秋原終于回過頭來看向妻子,點點頭,說:“對,他們要很多。并且我能預感到,他們會越要越多。盧照,如果我說,我不甘心被這樣訛詐,你會不會覺得我是個沒有氣度的人?”
盧照只是搖頭嘆息:“你在犯什麽傻?肯定會有這樣一天的阿,人心不足蛇吞象,對于郁家那些人來說,你毫無疑問是救命稻草。人在絕境之中,為了求生,必定無所不用其極。從郁家人出現在你面前的那一天,你就應該想到,這一輩子,他們是賴定你了。誰讓你富庶又慷慨,甘心情願救人于危難之中呢?”
這些事情,郁秋原未必沒在心裏琢磨過,只是剛開始,他不願門縫裏瞧人,把人看扁了。再怎麽說,他是郁太太生的,郁冬原更跟他同宗共祖,看輕郁家來的人,跟看輕郁秋原自己又有什麽兩樣?人窮志短,從那家裏走出來的人,都随着這樣的根。
長久地,秋原沒有再開口,反而負氣似地将太太抱進懷裏。
盧照被緊緊抱着,她大概能體會到郁秋原在氣憤什麽,又苦口婆心地勸他:“我們在一起這許多日子,你跟我,還需要妄自菲薄麽?你的出身,你的性情,你的為人……凡此種種,難道我會不清楚?你如今擺出這一張臭臉,預備給誰看?”
郁秋原抱得更緊些,低喃道:“盧照,我是不是跟你說過,我很想成為嚴子陵那樣的人。一個氣魄十足的男人,才足夠配你。而我,我總是多有不足……方方面面,多有不足……”
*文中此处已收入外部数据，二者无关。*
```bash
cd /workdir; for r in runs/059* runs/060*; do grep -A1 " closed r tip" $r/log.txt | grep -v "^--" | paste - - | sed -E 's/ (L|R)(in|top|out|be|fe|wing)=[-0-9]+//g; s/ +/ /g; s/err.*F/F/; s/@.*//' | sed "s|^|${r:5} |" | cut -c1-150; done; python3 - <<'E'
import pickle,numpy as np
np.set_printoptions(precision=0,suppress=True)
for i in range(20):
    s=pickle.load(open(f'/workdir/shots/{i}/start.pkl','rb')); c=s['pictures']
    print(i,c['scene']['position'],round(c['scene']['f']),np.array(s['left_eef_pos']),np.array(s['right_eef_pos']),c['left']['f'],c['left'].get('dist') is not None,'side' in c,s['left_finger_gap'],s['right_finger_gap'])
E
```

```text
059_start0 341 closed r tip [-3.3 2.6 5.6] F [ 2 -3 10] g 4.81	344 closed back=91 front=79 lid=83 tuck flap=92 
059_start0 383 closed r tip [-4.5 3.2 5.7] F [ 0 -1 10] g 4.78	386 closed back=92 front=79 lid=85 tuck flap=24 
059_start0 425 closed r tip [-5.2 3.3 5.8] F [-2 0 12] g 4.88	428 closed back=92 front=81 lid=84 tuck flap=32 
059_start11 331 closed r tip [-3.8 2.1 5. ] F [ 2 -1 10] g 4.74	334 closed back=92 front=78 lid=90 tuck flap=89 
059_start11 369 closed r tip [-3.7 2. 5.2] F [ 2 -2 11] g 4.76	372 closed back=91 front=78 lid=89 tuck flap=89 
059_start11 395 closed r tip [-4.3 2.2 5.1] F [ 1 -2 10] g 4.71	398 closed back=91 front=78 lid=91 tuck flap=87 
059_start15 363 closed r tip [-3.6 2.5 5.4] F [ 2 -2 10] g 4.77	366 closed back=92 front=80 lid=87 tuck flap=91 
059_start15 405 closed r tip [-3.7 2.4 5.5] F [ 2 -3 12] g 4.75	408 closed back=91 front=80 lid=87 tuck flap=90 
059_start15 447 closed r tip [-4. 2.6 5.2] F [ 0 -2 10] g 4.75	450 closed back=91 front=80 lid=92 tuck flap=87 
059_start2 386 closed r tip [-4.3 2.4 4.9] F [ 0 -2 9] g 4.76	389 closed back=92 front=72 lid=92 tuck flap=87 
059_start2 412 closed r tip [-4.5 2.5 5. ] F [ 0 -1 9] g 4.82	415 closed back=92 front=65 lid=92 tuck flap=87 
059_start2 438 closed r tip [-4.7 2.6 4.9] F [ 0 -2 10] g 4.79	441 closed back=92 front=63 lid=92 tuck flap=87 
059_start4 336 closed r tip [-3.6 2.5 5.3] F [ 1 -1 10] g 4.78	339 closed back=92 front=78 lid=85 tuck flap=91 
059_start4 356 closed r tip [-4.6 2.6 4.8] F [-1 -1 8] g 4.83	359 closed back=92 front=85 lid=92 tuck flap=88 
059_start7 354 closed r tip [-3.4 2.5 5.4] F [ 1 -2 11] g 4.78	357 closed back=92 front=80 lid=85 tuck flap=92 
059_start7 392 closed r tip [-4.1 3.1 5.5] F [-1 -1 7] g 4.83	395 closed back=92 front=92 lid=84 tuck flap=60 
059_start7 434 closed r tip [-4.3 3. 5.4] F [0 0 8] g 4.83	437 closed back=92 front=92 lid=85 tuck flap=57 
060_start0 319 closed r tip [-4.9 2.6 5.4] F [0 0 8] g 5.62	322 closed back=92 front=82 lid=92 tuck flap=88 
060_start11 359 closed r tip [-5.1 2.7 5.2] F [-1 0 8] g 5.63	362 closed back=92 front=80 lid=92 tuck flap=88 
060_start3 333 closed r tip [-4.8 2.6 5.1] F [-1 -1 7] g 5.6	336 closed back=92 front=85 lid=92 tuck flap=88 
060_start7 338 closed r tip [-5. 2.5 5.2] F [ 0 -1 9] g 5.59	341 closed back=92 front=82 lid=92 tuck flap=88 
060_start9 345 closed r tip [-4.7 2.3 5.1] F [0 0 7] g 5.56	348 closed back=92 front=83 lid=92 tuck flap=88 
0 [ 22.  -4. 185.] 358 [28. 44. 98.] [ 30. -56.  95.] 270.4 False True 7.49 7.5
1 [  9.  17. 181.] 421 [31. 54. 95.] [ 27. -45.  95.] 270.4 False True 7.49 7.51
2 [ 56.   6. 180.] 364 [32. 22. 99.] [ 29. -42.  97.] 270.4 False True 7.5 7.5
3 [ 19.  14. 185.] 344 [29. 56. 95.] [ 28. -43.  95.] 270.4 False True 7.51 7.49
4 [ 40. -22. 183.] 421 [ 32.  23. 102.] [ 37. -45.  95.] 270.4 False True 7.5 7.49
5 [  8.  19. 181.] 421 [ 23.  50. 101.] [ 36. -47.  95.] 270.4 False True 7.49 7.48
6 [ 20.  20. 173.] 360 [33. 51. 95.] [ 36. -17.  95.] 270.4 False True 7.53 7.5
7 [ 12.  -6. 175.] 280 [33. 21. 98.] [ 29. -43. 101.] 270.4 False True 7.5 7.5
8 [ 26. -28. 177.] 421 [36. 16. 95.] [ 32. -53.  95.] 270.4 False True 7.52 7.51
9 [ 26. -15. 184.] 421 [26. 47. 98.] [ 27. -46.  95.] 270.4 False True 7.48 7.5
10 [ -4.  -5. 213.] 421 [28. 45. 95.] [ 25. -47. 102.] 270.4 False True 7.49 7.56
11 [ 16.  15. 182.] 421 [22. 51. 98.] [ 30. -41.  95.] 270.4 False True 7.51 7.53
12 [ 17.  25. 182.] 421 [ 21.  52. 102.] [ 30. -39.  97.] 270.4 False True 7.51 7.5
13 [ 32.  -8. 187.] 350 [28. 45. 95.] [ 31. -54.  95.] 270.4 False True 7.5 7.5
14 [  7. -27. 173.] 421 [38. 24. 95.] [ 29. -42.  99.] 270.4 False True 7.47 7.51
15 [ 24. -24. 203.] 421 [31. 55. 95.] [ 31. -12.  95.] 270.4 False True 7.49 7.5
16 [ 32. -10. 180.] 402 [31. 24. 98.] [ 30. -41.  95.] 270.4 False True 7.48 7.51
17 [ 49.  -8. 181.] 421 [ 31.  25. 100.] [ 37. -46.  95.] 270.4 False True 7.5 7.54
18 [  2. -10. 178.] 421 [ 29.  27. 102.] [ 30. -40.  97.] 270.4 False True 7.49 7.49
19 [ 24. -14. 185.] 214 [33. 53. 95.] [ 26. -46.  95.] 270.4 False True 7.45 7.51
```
盧照忍到這時候,終于聽不下去,她擡手捂了丈夫的嘴,戲谑道:“是是是,你誰也比不上。可是郁秋原,你有一個全天下男人都沒有的優點。”
秋原又有些不信,又有些好奇地接話:“什麽優點?”
“你運氣好啊。天底下的男人數以萬計,目前來說,就你一個人有福氣娶我。而你無比豔羨的那些人,他們大概永遠也沒有這樣的機會。不知我這樣講,你明不明白?”
到最後,郁秋原自己也笑了。他的确很走運,盧照畢竟是一個有智慧的太太。